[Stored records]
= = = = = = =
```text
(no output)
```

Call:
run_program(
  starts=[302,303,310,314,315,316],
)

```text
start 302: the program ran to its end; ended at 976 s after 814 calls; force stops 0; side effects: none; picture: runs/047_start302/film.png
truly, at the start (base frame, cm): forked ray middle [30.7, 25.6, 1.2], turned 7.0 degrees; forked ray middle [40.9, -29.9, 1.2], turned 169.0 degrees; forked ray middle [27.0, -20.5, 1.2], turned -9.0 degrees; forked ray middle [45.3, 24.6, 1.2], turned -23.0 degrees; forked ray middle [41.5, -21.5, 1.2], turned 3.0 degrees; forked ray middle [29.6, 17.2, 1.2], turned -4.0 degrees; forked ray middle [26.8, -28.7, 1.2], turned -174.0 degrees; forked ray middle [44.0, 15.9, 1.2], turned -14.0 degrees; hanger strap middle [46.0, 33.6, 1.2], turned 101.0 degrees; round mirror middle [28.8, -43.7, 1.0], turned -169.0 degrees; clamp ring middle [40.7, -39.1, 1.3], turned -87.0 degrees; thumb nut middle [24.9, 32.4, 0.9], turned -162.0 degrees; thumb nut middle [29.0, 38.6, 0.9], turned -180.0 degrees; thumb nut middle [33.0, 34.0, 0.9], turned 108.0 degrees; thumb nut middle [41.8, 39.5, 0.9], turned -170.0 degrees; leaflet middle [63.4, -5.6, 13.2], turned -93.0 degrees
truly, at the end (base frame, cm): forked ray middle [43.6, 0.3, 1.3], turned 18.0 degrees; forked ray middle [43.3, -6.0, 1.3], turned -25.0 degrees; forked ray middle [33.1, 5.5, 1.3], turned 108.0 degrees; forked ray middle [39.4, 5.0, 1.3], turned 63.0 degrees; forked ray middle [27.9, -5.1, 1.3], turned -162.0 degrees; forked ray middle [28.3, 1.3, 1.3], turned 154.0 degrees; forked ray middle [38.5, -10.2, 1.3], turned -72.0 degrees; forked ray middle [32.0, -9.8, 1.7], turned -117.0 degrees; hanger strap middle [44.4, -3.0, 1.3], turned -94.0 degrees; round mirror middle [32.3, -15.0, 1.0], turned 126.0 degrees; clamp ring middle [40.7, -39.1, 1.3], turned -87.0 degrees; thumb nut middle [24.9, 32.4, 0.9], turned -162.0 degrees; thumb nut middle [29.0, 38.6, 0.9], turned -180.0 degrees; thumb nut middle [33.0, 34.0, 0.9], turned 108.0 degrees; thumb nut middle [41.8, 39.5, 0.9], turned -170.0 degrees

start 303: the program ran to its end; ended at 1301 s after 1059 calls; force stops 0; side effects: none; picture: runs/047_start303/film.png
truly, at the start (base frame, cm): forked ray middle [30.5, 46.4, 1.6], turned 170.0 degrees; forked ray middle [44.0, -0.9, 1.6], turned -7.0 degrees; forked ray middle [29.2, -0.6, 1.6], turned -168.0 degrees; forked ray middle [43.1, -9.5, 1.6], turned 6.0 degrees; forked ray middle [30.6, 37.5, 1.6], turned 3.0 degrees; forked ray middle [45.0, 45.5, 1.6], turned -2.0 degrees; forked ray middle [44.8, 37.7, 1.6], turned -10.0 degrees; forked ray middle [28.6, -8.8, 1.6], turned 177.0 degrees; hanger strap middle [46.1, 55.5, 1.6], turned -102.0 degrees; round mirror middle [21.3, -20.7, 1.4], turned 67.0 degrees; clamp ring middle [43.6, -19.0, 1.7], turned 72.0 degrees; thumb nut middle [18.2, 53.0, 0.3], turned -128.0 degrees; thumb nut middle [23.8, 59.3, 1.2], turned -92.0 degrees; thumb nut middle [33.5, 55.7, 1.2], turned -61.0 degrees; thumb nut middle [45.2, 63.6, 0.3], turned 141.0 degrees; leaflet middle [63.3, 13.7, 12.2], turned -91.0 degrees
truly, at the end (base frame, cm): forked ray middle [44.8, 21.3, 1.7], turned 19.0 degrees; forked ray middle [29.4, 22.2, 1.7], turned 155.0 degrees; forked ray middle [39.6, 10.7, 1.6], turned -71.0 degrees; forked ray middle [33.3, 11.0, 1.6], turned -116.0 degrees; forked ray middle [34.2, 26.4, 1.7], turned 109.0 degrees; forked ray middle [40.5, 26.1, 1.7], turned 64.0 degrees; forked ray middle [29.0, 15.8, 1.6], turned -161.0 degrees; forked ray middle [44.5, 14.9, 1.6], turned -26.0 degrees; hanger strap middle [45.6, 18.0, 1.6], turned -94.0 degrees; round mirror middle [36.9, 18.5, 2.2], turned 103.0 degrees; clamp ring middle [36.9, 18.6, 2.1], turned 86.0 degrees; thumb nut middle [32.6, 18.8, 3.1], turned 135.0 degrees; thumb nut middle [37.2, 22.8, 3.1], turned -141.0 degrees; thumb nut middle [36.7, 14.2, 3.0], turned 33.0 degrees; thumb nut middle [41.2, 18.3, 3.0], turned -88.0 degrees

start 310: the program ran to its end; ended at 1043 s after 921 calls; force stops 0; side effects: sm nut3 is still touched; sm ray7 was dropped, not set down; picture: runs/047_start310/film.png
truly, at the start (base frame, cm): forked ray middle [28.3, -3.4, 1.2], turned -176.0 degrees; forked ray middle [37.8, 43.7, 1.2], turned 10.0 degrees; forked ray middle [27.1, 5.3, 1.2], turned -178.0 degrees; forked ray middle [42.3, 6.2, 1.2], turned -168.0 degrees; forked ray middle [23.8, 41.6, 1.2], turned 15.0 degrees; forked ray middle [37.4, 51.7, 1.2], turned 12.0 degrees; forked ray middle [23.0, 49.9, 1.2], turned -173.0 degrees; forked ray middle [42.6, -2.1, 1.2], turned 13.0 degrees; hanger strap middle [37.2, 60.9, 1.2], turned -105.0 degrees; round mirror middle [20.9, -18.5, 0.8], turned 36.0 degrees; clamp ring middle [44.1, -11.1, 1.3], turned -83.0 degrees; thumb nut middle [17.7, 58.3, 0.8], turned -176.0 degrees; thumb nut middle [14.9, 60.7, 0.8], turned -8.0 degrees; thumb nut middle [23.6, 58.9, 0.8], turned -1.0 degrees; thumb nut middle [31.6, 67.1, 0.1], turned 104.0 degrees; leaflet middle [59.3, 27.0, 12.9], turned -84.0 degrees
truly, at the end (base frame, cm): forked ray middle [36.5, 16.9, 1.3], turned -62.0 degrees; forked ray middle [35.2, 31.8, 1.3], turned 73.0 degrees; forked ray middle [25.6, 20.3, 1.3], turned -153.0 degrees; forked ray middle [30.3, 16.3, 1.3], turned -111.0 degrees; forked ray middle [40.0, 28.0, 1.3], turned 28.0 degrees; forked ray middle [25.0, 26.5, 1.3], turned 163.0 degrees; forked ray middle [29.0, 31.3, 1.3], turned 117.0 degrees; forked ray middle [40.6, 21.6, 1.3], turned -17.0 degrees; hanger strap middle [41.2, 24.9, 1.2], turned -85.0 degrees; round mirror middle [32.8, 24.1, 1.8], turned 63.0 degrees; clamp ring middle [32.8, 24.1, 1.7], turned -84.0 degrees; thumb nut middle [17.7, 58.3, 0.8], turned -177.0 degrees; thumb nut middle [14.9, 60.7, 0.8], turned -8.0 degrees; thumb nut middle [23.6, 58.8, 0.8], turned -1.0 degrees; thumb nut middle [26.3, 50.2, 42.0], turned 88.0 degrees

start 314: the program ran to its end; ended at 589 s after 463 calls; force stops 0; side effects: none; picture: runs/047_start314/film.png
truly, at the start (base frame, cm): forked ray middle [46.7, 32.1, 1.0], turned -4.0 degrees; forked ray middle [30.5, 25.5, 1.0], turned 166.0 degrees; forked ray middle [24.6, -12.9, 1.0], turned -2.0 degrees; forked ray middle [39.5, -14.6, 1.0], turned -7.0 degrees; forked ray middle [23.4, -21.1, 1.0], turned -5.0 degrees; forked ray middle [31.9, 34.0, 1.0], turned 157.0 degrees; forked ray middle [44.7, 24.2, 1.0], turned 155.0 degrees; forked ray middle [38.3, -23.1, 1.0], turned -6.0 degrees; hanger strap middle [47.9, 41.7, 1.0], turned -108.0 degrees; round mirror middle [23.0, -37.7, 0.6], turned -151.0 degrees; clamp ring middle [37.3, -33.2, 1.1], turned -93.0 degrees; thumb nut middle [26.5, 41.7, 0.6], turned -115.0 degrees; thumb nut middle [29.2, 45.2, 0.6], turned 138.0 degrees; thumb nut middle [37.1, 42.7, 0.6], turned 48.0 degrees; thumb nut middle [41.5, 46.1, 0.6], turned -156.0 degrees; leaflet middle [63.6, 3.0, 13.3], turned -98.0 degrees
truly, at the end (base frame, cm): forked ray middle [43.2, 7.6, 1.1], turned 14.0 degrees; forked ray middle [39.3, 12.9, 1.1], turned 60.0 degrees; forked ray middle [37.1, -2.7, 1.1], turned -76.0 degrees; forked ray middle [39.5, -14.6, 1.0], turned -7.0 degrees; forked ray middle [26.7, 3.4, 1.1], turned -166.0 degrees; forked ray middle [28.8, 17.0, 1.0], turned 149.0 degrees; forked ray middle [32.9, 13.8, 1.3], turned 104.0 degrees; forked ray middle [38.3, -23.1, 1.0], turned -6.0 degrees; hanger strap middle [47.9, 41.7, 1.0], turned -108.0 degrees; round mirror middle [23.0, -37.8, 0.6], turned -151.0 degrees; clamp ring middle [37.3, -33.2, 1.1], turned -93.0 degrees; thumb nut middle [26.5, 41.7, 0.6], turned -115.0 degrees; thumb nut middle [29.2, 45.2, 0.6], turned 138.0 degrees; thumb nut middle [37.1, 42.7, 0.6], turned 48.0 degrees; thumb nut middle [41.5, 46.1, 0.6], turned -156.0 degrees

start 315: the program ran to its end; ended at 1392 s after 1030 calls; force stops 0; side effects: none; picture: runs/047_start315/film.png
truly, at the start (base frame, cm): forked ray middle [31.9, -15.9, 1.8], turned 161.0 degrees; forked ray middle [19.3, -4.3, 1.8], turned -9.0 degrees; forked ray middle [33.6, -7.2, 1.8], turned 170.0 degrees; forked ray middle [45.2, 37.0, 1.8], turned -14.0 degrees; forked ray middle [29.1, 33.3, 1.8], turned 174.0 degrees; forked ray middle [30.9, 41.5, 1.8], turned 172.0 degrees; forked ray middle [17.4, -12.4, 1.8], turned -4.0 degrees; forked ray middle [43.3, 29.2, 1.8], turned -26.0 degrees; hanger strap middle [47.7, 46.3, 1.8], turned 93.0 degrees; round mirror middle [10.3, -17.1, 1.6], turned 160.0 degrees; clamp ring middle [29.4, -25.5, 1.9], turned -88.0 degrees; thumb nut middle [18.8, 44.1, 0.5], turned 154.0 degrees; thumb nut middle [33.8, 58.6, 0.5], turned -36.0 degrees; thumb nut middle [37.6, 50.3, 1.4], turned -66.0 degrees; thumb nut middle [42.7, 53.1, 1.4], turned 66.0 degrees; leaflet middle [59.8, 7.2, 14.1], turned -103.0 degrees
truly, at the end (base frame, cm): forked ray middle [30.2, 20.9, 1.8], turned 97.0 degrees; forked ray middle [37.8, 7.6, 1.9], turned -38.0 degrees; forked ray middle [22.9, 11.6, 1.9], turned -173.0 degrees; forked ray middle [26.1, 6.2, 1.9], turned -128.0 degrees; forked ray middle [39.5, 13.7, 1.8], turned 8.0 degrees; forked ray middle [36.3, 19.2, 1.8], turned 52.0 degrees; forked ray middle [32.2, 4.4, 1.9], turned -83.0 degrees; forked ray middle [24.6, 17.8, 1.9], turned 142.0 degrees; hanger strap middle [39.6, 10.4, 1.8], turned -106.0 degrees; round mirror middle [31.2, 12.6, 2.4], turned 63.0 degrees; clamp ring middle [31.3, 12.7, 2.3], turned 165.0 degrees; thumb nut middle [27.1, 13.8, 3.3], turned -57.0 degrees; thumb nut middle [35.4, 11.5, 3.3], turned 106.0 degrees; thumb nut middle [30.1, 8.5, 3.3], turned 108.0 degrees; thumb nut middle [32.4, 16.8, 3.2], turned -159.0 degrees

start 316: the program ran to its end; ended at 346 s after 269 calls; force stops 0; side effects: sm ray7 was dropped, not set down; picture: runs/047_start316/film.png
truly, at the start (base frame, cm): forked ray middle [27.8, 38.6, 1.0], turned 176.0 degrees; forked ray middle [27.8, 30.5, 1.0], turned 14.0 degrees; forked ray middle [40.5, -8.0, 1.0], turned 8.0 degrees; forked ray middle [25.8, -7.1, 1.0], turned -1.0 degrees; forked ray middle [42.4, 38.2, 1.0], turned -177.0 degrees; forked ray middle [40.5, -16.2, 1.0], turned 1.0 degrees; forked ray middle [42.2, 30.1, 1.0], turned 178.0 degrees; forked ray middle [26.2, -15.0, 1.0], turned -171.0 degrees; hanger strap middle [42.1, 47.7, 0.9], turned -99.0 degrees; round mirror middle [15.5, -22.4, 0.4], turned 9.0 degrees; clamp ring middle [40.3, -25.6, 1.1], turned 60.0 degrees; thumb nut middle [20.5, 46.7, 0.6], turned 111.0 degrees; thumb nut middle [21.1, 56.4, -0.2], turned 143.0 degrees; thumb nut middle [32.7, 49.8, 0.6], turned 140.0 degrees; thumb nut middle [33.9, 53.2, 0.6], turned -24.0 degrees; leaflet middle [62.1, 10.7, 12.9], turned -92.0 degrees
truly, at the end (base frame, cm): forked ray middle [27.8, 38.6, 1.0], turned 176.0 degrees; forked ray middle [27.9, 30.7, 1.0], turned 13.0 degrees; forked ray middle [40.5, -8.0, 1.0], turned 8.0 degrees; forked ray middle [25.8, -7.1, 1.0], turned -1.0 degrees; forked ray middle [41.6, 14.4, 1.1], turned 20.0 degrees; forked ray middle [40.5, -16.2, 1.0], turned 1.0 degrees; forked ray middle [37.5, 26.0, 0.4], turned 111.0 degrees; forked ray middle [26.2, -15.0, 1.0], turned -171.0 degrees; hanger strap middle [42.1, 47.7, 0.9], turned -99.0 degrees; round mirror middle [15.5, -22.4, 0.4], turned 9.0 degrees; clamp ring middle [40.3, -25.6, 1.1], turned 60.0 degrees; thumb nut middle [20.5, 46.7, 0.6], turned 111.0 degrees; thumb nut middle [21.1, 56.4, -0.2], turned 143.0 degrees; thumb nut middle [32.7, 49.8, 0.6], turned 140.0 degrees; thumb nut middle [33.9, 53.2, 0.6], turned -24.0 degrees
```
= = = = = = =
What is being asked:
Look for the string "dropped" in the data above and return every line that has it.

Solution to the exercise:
start 310: the program ran to its end; ended at 1043 s after 921 calls; force stops 0; side effects: sm nut3 is still touched; sm ray7 was dropped, not set down; picture: runs/047_start310/film.png
start 316: the program ran to its end; ended at 346 s after 269 calls; force stops 0; side effects: sm ray7 was dropped, not set down; picture: runs/047_start316/film.png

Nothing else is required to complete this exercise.